Corpus Christi is not a day to talk about the eucharist but to offer it. We meet, as we always do, as the people of God at the altar of God: the body of Christ receiving the body and blood of Christ: holy things for the holy common people of God. Today is not different from any other day of the year: the eucharist is given us, as the elder at the Brethren assembly where I worshipped as a boy used to say, ‘once more, and also once less’, as we show forth the Lord's death until he comes. Today, as every day, we do what others have done for centuries before us and will do long after we are gone. It is not our eucharist and not the church’s eucharist. It is God's eucharist, God's feast, God's gift to his world. Here at the altar we enter into the everlasting movement of his love towards us and all creation. And we in turn are part of creation’s response of gratitude that we are loved like this. Thankfulness is what the word eucharist means.
At Corpus Christi perhaps we are more conscious of this than at other times. Our awareness of what we are participating in is heightened; our feeling for the eternal dimension of the eucharist is made more explicit. We are doing what we always do with bread and wine, because it is what Jesus commanded us to do. But at Corpus Christi there is a special sense that we plead before God the everlasting sacrifice of his dear Son; and that we offer it not only on our own behalf but for others, whether far off and near, living and departed. We know that in this sacrament we touch a presence that is both universal and particular. In the crucified and risen Christ shown to us in this life-changing way, we touch what belongs to all of time and every place. In ordinary things transformed and given back to us in a new way we glimpse the ultimate renewal of creation when God's purposes are complete. But we also touch what belongs to us personally and intimately, Wesley’s converting ordinance that warms our hearts and gathers the fragments of our broken lives like bread scattered on the hillsides.

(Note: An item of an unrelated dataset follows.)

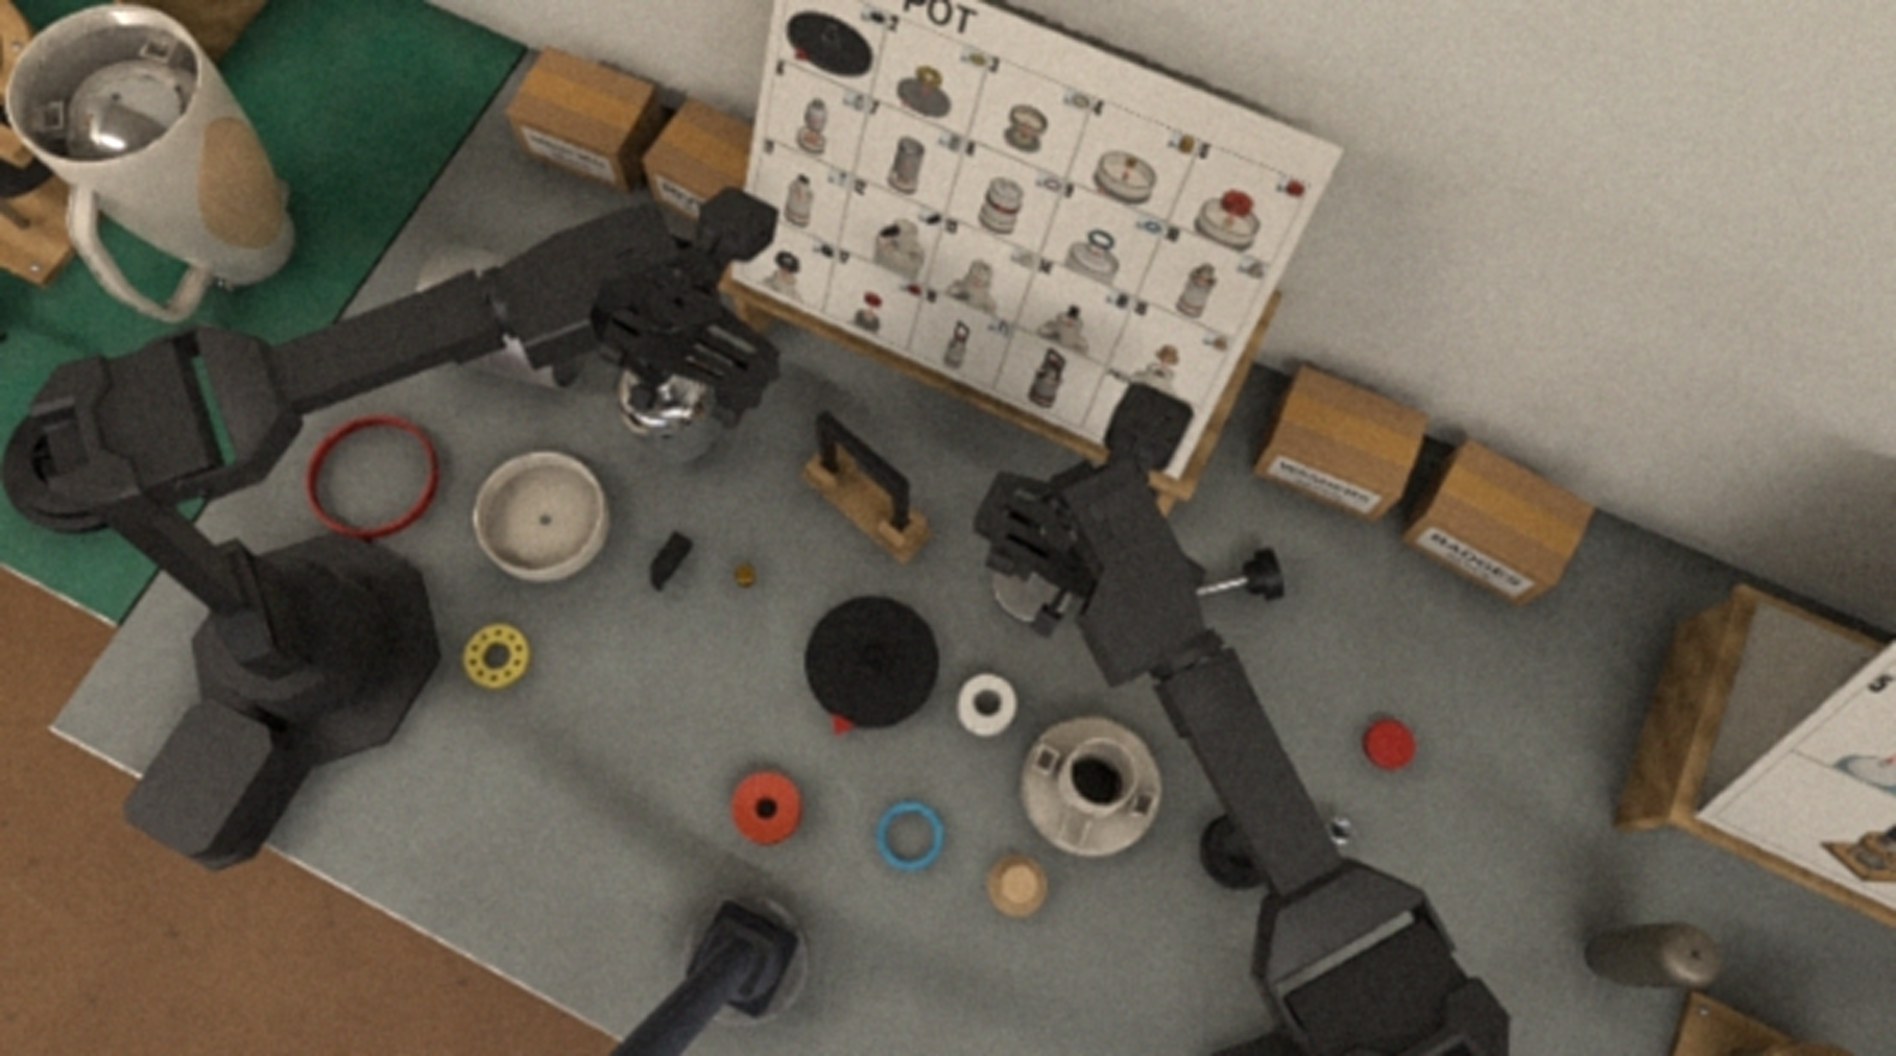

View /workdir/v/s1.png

So Corpus Christi affirms us in the catholic instinct that is in the blood of every Christian, that the most profound words we can ever utter are the words ‘thank you’. Once we grasp this, we see life in a new way, a eucharistic way. The transformation of broken bread and poured out wine into heavenly food and drink becomes a symbol of renewed attitudes within us. G.K. Chesterton put it like this.
You say grace before meals. All right. But I say grace before the play and the opera, and grace before the concert and the pantomime, and grace before I open the book, and grace before sketching and painting, swimming, fencing, boxing, walking, playing, dancing, and grace before I dip pen in the ink.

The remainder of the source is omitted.